Running the Monte Carlo simulation in monte_carlo/sim.cc, we see results like this:
$ ./sim.out 100 26 30000 # b=20, m=100, n=26
Collision probability random: 0.9593
Collision probability bucket_fixed: 0.0305
Collision probability addition_fixed: 0.0613667
Collision probability xor_fixed: 0.0383333
Collision probability addition_geom: 0.0611333
Collision probability xor_geom: 0.0552333
$ ./sim.out 128 20 30000 # b=20, m=128, n=20
Collision probability random: 0.955633
Collision probability bucket_fixed: 0.0229667
Collision probability addition_fixed: 0.0467667
Collision probability xor_fixed: 0.0235667
Collision probability addition_geom: 0.0464
Collision probability xor_geom: 0.0437
$ ./sim.out 129 20 30000 # b=20, m=129, n=20
Collision probability random: 0.957567
Collision probability bucket_fixed: 0.0231667
Collision probability addition_fixed: 0.0455333
Collision probability xor_fixed: 0.0439
Collision probability addition_geom: 0.0458333
Collision probability xor_geom: 0.0426
_fixed
configurations use constant m while _geom
configurations use
geometric distribution (memoryless) with average m entities per process.
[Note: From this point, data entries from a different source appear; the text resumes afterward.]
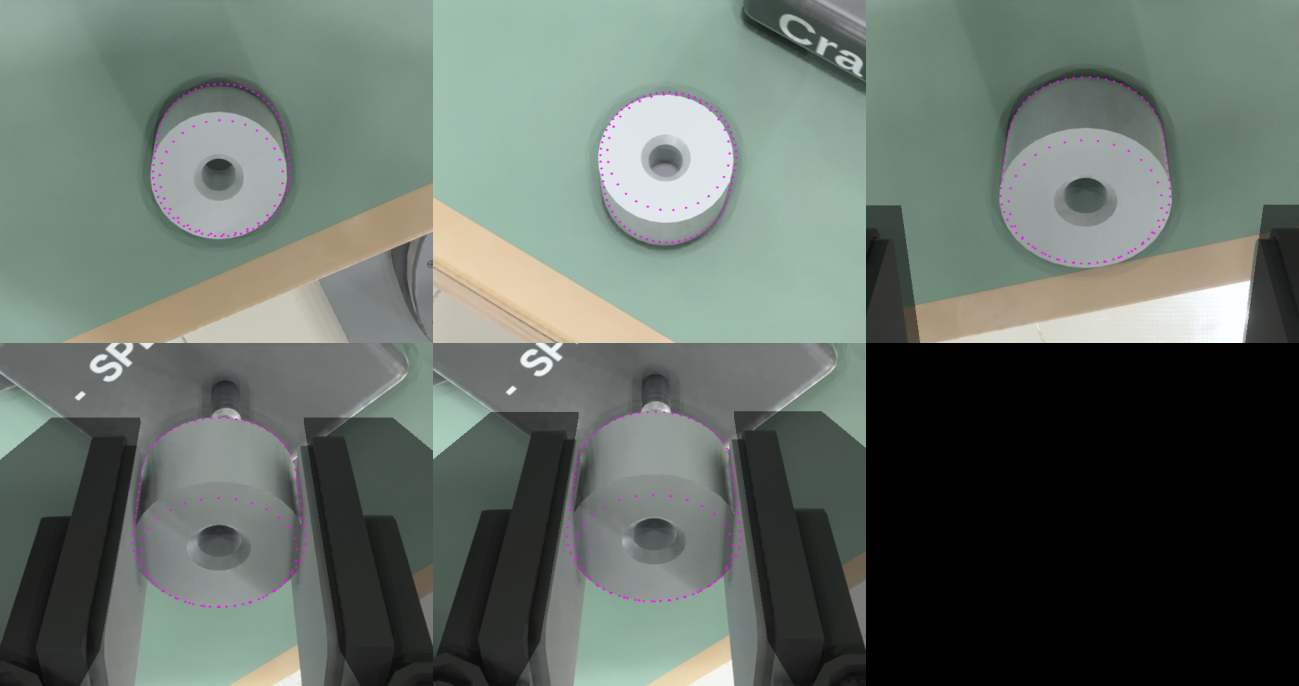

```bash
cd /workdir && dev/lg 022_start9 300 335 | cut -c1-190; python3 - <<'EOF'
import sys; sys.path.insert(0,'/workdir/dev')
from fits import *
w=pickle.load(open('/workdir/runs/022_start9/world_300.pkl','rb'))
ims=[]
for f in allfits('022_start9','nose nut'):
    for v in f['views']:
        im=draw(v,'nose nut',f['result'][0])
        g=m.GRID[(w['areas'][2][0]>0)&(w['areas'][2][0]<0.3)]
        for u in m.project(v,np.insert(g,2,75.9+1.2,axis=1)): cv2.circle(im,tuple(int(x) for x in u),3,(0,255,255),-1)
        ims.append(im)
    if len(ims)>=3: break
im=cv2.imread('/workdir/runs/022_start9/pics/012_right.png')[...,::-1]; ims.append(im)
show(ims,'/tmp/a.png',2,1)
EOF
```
As predicted, we can very much improve on the naive random solution. The unrealistic bucket approach gives a kind of lower bound for the probability we can hope to attain with the realistic addition and xor approaches. Although in some limited cases xor can come close to the bucket approach, both xor and addition are more typically around twice the collision probability of the bucket approach. Overall, xor does maintain a small advantage over addition.